We haven't talked about the middle much yet, but they are also sometimes part of the downward or upward slope of the K. The post-COVID period is one where the consumption of middle-income households actually rises.
Sablik: One thing you mentioned in your District Dialogues presentation is the data that we have on this is lagged and backward-looking. Did you learn anything from the discussions at the District Dialogues event or other sources that can help fill in the data gaps about the economy?
Neelakantan: Let me speak to the data challenge first. The data we used for income is the Current Population Survey. It's a nationally representative survey. It asks people about their income the previous year. So, even though the 2025 survey is out, what we learn are the incomes of people in 2024.

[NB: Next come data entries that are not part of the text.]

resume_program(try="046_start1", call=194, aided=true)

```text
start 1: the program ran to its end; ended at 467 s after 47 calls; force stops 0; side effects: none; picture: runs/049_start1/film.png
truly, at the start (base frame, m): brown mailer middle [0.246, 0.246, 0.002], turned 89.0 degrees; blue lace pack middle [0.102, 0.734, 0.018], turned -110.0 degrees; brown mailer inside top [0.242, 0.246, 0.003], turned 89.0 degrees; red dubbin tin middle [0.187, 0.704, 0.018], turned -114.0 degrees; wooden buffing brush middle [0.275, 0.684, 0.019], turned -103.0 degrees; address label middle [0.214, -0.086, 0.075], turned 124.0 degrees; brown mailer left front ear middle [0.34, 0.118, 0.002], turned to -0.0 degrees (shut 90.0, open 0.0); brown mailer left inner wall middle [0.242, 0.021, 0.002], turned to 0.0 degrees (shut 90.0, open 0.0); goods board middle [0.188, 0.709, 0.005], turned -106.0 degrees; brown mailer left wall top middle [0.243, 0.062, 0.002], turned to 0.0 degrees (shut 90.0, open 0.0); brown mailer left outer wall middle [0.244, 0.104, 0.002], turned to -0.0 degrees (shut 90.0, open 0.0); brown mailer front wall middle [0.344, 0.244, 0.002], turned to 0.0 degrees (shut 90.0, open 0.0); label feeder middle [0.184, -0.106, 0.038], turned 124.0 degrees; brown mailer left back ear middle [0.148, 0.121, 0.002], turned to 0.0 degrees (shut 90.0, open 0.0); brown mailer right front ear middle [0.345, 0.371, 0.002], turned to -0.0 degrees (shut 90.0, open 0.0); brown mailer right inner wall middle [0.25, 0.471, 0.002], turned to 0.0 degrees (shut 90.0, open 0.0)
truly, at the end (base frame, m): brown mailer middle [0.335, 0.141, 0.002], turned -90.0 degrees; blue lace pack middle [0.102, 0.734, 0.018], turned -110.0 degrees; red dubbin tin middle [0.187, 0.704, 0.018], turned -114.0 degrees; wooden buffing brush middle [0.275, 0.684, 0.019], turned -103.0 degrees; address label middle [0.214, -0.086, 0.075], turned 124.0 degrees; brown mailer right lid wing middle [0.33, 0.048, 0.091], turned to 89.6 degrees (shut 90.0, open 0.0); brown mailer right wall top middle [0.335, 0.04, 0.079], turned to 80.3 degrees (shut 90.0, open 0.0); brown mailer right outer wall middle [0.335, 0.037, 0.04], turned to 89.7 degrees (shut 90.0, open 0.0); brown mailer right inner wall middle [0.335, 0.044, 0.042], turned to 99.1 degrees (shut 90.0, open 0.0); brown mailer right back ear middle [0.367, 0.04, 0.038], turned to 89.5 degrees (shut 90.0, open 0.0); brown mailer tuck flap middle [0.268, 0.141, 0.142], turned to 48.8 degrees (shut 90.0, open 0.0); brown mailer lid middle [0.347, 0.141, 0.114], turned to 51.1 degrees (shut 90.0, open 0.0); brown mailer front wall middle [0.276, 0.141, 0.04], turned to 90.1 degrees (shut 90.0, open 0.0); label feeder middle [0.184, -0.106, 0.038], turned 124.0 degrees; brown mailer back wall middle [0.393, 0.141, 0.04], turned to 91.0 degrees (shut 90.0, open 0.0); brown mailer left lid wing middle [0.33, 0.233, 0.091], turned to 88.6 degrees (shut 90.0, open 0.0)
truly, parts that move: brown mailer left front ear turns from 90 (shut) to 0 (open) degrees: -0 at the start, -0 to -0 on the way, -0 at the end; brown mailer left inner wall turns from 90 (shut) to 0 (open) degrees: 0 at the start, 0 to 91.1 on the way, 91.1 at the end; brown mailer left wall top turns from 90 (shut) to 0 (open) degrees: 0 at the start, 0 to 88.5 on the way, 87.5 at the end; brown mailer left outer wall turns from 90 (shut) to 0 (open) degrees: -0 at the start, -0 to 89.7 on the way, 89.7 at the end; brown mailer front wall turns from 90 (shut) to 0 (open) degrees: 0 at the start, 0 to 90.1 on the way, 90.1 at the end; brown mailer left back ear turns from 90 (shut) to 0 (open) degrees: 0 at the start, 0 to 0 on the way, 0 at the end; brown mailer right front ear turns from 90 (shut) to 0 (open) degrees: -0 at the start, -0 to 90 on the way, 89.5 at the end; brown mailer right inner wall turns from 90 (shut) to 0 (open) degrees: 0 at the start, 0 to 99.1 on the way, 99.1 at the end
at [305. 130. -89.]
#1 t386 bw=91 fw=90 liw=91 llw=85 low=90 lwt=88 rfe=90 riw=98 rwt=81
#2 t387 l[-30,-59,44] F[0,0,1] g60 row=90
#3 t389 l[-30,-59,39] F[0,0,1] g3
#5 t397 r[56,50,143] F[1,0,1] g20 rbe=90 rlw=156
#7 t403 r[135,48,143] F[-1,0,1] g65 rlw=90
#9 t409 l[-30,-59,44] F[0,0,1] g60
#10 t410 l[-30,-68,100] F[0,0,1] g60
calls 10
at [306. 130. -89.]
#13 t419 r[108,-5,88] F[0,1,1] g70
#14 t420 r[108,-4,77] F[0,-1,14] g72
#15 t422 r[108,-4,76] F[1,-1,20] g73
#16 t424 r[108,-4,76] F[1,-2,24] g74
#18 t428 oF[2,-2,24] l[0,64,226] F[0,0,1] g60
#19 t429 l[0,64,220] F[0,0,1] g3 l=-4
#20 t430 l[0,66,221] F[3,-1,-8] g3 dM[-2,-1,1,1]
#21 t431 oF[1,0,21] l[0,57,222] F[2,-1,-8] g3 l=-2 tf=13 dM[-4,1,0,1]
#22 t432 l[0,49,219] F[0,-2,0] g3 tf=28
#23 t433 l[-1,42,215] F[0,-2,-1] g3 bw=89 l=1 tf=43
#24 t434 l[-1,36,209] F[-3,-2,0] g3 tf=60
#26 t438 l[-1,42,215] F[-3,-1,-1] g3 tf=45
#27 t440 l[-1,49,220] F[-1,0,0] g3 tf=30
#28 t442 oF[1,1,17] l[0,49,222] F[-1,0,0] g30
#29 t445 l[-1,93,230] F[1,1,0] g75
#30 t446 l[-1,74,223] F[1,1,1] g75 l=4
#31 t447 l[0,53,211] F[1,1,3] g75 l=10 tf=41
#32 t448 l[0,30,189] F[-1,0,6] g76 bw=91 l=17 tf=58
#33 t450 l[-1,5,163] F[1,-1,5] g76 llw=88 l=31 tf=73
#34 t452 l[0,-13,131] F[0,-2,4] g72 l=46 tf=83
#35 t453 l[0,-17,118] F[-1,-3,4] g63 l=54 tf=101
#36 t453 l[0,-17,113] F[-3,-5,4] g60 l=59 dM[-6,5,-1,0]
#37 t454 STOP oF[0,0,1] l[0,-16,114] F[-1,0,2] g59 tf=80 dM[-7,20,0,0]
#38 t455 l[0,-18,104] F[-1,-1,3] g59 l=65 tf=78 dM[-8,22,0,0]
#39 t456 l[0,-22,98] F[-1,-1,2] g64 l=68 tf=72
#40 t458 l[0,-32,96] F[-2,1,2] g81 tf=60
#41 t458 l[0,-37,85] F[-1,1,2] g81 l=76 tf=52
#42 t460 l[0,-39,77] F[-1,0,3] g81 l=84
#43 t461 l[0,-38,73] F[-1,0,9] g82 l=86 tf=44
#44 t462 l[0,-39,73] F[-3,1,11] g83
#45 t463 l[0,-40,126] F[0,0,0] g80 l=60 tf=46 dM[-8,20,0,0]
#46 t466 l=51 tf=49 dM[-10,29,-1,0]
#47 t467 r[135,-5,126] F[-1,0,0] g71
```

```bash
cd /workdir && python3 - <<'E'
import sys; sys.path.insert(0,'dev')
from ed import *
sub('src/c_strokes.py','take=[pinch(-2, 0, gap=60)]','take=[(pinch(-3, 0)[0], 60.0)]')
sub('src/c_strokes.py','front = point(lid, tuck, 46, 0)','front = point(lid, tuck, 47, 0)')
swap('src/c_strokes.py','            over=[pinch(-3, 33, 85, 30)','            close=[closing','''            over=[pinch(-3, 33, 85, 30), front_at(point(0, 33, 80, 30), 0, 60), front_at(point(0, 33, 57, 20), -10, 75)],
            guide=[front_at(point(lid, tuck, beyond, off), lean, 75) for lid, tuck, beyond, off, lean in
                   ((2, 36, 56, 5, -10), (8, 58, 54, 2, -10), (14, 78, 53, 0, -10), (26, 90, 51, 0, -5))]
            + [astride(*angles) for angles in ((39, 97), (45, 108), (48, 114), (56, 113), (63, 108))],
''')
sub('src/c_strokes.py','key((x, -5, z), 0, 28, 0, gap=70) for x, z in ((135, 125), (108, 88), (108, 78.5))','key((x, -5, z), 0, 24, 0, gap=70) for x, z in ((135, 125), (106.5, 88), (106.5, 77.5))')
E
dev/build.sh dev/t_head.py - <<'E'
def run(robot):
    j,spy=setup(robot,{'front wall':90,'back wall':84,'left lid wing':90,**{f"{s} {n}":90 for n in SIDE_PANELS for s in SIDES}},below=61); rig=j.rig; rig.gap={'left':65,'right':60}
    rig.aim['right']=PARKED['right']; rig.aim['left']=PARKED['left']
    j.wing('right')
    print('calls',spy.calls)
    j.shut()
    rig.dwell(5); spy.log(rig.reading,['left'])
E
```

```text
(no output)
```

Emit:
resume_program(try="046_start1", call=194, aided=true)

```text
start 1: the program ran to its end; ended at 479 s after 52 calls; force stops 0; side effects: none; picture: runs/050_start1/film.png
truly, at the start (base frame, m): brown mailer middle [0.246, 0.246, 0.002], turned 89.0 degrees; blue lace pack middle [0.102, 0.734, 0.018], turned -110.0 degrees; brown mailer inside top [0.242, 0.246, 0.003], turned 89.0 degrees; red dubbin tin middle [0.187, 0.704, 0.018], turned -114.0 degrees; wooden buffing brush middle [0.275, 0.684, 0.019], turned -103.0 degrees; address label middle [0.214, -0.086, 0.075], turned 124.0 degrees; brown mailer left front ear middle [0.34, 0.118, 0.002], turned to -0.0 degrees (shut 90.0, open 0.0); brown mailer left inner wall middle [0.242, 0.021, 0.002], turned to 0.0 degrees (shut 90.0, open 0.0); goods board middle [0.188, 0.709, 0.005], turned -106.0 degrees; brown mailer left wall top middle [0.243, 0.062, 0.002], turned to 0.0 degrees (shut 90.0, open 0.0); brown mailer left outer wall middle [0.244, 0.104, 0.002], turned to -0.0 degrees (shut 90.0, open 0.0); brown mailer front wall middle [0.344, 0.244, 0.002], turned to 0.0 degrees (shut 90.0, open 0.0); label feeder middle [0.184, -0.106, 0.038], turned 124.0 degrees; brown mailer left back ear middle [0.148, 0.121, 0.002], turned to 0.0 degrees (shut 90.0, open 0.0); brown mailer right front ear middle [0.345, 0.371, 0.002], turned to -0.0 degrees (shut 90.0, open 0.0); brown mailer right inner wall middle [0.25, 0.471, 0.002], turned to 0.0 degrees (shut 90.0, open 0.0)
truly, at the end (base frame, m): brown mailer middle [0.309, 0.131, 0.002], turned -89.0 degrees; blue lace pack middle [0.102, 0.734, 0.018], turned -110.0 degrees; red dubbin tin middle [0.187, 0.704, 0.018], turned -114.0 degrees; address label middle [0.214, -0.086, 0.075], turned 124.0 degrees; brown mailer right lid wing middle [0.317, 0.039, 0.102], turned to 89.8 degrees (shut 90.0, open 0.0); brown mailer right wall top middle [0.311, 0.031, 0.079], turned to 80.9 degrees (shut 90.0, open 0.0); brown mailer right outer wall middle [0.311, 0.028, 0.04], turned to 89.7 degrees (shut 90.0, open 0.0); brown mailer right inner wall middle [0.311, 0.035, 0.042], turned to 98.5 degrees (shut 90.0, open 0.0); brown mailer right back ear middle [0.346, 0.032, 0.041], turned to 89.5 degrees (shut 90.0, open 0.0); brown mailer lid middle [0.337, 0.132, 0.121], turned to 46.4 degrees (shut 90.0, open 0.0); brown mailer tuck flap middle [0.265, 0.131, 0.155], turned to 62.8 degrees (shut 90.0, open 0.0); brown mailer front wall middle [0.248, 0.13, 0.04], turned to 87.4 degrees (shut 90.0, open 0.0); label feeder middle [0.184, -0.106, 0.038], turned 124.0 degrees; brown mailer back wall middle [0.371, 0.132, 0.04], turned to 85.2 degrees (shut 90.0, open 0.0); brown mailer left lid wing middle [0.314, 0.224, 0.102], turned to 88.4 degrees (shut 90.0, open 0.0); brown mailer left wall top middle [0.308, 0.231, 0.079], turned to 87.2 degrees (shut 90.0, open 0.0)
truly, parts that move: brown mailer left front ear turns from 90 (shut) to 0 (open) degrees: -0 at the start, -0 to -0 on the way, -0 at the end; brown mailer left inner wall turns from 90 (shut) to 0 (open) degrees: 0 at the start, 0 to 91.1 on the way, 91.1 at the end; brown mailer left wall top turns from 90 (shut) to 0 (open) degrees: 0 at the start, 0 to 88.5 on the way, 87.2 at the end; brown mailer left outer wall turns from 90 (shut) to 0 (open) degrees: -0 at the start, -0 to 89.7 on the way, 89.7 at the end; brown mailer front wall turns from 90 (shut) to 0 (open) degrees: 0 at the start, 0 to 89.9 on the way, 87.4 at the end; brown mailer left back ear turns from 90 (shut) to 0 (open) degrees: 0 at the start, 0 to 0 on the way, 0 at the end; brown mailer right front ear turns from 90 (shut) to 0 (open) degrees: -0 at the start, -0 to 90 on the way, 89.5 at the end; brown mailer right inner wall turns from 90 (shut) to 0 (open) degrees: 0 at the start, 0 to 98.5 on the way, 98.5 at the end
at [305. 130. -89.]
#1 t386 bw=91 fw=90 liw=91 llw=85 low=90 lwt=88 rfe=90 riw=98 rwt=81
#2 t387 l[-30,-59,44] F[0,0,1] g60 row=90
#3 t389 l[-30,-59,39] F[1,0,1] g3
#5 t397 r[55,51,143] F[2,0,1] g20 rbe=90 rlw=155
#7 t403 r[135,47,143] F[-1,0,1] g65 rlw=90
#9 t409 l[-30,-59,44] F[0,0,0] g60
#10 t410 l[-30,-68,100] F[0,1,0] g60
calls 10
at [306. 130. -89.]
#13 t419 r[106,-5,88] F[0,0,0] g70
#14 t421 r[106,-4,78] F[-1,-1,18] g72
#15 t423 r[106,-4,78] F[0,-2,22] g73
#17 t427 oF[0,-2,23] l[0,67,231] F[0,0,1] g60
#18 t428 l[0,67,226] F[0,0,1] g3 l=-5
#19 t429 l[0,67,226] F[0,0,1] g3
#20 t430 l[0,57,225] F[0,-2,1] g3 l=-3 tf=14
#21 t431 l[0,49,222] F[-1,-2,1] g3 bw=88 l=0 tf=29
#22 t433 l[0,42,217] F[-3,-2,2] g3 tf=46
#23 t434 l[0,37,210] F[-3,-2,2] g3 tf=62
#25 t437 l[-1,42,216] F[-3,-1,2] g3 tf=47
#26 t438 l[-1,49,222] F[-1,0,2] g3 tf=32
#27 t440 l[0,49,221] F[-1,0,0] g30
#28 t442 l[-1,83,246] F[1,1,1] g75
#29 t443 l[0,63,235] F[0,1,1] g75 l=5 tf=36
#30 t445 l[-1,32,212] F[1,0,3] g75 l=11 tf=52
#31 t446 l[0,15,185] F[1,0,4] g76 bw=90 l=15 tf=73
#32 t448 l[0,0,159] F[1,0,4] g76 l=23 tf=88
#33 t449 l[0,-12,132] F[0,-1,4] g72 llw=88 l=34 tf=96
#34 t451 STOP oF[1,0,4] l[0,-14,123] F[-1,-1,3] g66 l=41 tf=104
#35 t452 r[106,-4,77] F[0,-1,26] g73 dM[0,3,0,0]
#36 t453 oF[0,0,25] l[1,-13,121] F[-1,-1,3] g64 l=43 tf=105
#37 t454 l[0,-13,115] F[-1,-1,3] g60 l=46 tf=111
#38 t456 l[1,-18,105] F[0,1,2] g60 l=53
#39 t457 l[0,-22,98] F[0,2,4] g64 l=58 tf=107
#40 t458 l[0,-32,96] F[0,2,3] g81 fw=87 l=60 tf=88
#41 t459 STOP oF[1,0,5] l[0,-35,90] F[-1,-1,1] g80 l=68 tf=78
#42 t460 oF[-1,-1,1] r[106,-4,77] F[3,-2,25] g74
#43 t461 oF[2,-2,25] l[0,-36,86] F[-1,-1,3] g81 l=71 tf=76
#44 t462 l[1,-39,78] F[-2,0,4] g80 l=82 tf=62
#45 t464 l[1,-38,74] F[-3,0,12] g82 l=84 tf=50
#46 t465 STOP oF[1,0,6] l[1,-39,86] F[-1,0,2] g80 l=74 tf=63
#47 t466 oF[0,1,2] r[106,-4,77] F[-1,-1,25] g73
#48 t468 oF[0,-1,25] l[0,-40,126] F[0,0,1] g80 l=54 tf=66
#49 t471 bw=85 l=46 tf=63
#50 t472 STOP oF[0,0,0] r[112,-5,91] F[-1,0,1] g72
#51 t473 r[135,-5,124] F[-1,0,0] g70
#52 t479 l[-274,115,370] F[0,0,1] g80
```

So, what do we do in the meantime? One of the things we do is we look at data sources that come out more quickly. They may be less complete, but these days they tend to be quite representative. The New York Fed is one such data source and they have some posts about the K-shaped economy that we discussed with them.
The other thing that helps us is that there are people from our team who are always doing on-the-ground sensing. They go out into the community. District Dialogues is an example of an event where we bring people from the outside in and they can tell us in real time what they're seeing from talking to consumers and businesses and community members.
Data sources that come out more frequently, combined with our sensing apparatus, can help us fill these gaps. That said, I am not going to venture to tell you what alphabet describes the economy right now.
Sablik: Yeah, that's the big question.
On that note, are you or your colleagues planning to continue or expand your research on this topic?
Neelakantan: John Jones and I have work in progress with two other co-authors, Grey Gordon and Kartik Athreya, looking at binning people into income groups and looking at outcomes over the life cycle for them. Relevant to what we talked about earlier is how much mobility we see across income bins you want to look at.
Sablik: Urvi, thanks for joining me today and sharing with our podcast audience everything that you have learned about the K-shaped economy.